This is a comparative demo of Python database APIs. Currently there are parallel demos of SQLAlchemy, a front end to several databases (MySQL, PostgreSQL, SQLite, MS-SQL, Oracle, etc), and the object database Durus. Each demo creates a table of characters from the Flintstones, makes queries, and modifies data in the same way. Here's the output and the databases created:
To run the demos you'll need these files:
You'll also need SQLAlchemy 0.4.0beta3 or newer (not 0.3), SQLite 3 and pysqlite, Durus, and Python. The programs create the database in the current working directory. You can use a different database engine by changing the DSN constant at the top of demo_sqlalchemy.py.
Make sure the current directory is in your Python path (e.g., PYTHONPATH=.) so that the top-level programs can find the common.py module.
Durus is an object database, meaning it has a root object that can recursively contain other objects. Durus's root object mimics a Python dictionary which can contain any pickleable objects. You access the database as an ordinary Python data structure, and Durus takes care of loading the parts into memory as they're needed. By default the entire database is saved as a single "part" (a single pickle), but you can use subclasses of Persistent to fine tune this. Any "persistent" object is stored as a separate pickle and loaded individually, saving memory and processing time if you access a small part of a large collection. Durus provides PersistentDict and PersistentList classes which mimic Python dics and lists. There's also a BTree class which acts like a dict but stores the values in groups of 16.
Note: Some database systems use the term "nonpersistent" to refer to a temporary attribute that is not saved to the database. Durus does not have this concept. "Persistent" in Durus refers to how something is saved, not whether it is saved. However, a class can use Python's pickle protocol to prevent certain attributes from being saved.

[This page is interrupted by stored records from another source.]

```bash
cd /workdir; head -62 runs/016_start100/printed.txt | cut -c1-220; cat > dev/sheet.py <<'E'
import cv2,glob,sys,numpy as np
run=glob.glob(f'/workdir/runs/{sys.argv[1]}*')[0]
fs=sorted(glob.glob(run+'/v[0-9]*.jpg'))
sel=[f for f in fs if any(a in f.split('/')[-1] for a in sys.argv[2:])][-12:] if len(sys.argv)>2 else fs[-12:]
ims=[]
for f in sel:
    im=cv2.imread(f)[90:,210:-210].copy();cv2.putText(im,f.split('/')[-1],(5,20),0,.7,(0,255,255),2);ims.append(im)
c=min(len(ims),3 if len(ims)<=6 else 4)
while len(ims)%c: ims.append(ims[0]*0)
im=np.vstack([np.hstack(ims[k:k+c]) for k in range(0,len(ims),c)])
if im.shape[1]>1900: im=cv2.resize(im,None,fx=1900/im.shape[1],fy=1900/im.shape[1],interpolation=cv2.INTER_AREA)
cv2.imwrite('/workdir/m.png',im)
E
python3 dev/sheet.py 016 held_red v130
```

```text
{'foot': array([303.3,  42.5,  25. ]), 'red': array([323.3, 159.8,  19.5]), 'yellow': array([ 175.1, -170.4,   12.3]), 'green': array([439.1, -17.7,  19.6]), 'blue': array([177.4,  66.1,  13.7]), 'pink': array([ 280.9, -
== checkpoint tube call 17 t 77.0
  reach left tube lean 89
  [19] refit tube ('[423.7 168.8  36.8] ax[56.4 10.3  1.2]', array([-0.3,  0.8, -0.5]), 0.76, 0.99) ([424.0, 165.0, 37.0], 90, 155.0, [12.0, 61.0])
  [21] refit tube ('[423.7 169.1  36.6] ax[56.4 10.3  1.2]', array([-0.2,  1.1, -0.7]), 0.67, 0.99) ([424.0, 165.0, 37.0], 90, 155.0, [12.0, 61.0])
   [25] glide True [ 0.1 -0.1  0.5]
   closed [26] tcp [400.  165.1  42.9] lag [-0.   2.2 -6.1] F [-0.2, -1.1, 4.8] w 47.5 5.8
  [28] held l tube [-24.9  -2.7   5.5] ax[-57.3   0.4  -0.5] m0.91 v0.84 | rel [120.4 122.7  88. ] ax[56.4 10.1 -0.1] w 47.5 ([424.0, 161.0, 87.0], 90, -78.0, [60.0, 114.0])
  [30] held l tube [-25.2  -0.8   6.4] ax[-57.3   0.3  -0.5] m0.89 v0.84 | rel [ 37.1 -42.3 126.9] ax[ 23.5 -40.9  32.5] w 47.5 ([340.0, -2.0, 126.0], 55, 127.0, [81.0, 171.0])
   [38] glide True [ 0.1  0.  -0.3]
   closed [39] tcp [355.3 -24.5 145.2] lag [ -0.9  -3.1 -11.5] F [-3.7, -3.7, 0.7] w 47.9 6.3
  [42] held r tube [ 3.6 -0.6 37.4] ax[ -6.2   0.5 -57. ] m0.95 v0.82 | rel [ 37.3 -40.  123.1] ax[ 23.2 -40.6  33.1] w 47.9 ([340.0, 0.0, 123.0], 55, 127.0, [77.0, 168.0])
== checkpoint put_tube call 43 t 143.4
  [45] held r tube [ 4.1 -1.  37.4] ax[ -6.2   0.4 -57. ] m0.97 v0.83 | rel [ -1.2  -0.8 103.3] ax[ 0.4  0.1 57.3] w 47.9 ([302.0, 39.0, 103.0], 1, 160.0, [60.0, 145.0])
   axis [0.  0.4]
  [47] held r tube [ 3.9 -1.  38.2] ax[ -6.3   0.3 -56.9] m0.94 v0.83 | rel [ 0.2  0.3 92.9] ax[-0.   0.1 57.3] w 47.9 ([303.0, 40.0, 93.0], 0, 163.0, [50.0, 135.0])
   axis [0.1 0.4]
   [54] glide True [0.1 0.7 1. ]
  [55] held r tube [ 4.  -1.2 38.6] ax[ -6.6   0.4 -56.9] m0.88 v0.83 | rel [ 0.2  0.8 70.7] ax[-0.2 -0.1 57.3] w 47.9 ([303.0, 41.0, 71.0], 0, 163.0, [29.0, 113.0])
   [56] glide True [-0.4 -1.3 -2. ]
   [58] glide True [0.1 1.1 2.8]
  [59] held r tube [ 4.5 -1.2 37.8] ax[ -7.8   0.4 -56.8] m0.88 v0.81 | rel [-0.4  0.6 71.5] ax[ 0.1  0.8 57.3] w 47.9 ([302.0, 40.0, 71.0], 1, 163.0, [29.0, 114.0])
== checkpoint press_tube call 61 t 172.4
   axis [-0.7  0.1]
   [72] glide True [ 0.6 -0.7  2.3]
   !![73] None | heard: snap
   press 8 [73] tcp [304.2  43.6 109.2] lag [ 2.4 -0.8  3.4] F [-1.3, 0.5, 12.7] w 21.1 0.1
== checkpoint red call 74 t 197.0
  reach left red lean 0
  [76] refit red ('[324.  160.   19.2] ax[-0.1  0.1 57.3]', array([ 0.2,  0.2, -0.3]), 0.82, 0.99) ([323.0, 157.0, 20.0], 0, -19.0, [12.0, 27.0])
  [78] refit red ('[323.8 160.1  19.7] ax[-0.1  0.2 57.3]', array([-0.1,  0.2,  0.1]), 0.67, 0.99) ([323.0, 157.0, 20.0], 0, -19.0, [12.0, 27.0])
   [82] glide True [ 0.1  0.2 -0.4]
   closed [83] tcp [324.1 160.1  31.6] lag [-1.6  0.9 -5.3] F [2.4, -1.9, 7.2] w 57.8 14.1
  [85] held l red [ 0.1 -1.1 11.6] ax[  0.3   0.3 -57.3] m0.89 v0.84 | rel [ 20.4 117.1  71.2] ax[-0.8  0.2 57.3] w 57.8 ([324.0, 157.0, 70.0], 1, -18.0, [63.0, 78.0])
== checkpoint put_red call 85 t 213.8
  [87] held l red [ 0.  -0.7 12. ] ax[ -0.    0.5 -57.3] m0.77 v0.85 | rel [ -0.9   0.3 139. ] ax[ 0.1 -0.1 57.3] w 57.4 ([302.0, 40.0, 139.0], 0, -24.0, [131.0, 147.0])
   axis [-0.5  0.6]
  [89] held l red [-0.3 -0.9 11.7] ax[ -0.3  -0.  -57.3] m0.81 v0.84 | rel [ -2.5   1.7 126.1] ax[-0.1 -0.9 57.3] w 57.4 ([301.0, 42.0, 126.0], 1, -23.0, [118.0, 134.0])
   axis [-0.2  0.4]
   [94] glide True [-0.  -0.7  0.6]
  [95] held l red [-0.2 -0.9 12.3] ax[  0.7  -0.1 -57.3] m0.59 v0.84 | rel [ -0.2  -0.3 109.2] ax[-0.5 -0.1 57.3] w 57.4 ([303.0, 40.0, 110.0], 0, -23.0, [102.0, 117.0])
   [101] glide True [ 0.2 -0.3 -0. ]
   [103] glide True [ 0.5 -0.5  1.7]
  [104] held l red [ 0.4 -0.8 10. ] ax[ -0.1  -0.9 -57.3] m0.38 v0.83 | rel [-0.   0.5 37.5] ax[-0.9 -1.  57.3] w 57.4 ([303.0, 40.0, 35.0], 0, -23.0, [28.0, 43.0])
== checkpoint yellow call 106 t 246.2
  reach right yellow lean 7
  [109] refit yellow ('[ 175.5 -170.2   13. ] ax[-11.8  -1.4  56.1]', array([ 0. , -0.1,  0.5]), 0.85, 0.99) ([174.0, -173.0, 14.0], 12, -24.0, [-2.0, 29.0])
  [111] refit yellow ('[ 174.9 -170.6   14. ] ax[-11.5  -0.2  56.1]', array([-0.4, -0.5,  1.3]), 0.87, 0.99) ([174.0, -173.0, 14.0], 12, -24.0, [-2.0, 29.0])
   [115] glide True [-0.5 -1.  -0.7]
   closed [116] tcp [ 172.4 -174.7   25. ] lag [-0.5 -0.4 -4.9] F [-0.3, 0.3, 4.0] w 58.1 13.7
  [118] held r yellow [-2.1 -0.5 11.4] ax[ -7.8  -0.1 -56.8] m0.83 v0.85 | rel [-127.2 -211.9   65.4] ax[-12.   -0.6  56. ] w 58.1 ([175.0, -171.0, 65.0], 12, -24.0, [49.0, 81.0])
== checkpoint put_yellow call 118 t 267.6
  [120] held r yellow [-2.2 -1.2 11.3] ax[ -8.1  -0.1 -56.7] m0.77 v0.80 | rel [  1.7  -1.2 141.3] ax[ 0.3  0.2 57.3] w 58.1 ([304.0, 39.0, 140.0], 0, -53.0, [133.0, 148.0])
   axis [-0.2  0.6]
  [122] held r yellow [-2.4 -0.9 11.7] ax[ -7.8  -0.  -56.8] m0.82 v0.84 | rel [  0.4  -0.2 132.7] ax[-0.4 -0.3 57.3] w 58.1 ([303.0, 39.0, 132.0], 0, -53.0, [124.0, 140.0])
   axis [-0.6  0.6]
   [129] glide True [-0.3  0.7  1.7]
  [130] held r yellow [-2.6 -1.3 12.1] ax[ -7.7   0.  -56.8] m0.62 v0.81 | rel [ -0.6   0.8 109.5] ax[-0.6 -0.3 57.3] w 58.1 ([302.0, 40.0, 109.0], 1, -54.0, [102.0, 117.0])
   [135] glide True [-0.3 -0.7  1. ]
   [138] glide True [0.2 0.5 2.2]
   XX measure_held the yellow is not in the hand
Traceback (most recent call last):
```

The demo uses a PersistentDict of PFlintstone instances to represent a table. PFlintstone subclasses Persistent. You can also use a dict of dicts (or their persistent varieties) to avoid depending on classes that aren't built into Python or Durus. If your table has no meaningful primary key (e.g., log messages), you can use a list of instances or a list of dicts instead.
The Zope Object Database (ZODB) is similar to Durus.
SQLAlchemy can access relational databases in three ways: via raw SQL strings, SQL statements built from Python methods, or the object-relational mapper (ORM). The demo uses the latter two. The ORM tries to mimic an object database by implicitly coverting instances of a user-specified class into table records and vice-versa. However, you have to configure the tables and relations yourself, along with things called "metadata" and "session" objects, and call several other methods, often with table-column arguments. This makes SQL database usage significantly more verbose than object databases, even with the ORM.
On the other hand, you can often pack an entire aggregate query or bulk update into a single SQL query (method call), which would require a loop and counter variables in Durus. SQL database have been heavily optimized for aggregate queries, relation queries, and bulk updates, and some use less memory than object databases. And SQL databases can be accessed from other programming languages and off-the-shelf tools.
In an object database, you can embed a collection in an attribute; e.g., a person has several addresses, implemented as a list of address objects on the .addresses attribute. In a relational database this must be implemented as a separate address table with a foreign key back to the person. But the ORM can make it look like an .addresses attribute with a list if you set up the relation.
SQLAlchemy has a PickleType which can transparently serialize a Python object into a database value even without the ORM. This can be used to store a web framework's session object, for instance, which may have a structure unknown to the writer of the database model, or even a different structure in each record. This could be used to embed a list of objects in one table record (such as a list of addresses), thus avoiding a second table and a relationship. The tradeoff is the database engine can't see inside the pickles, so you can't query their subcomponents in an optimized SQL query.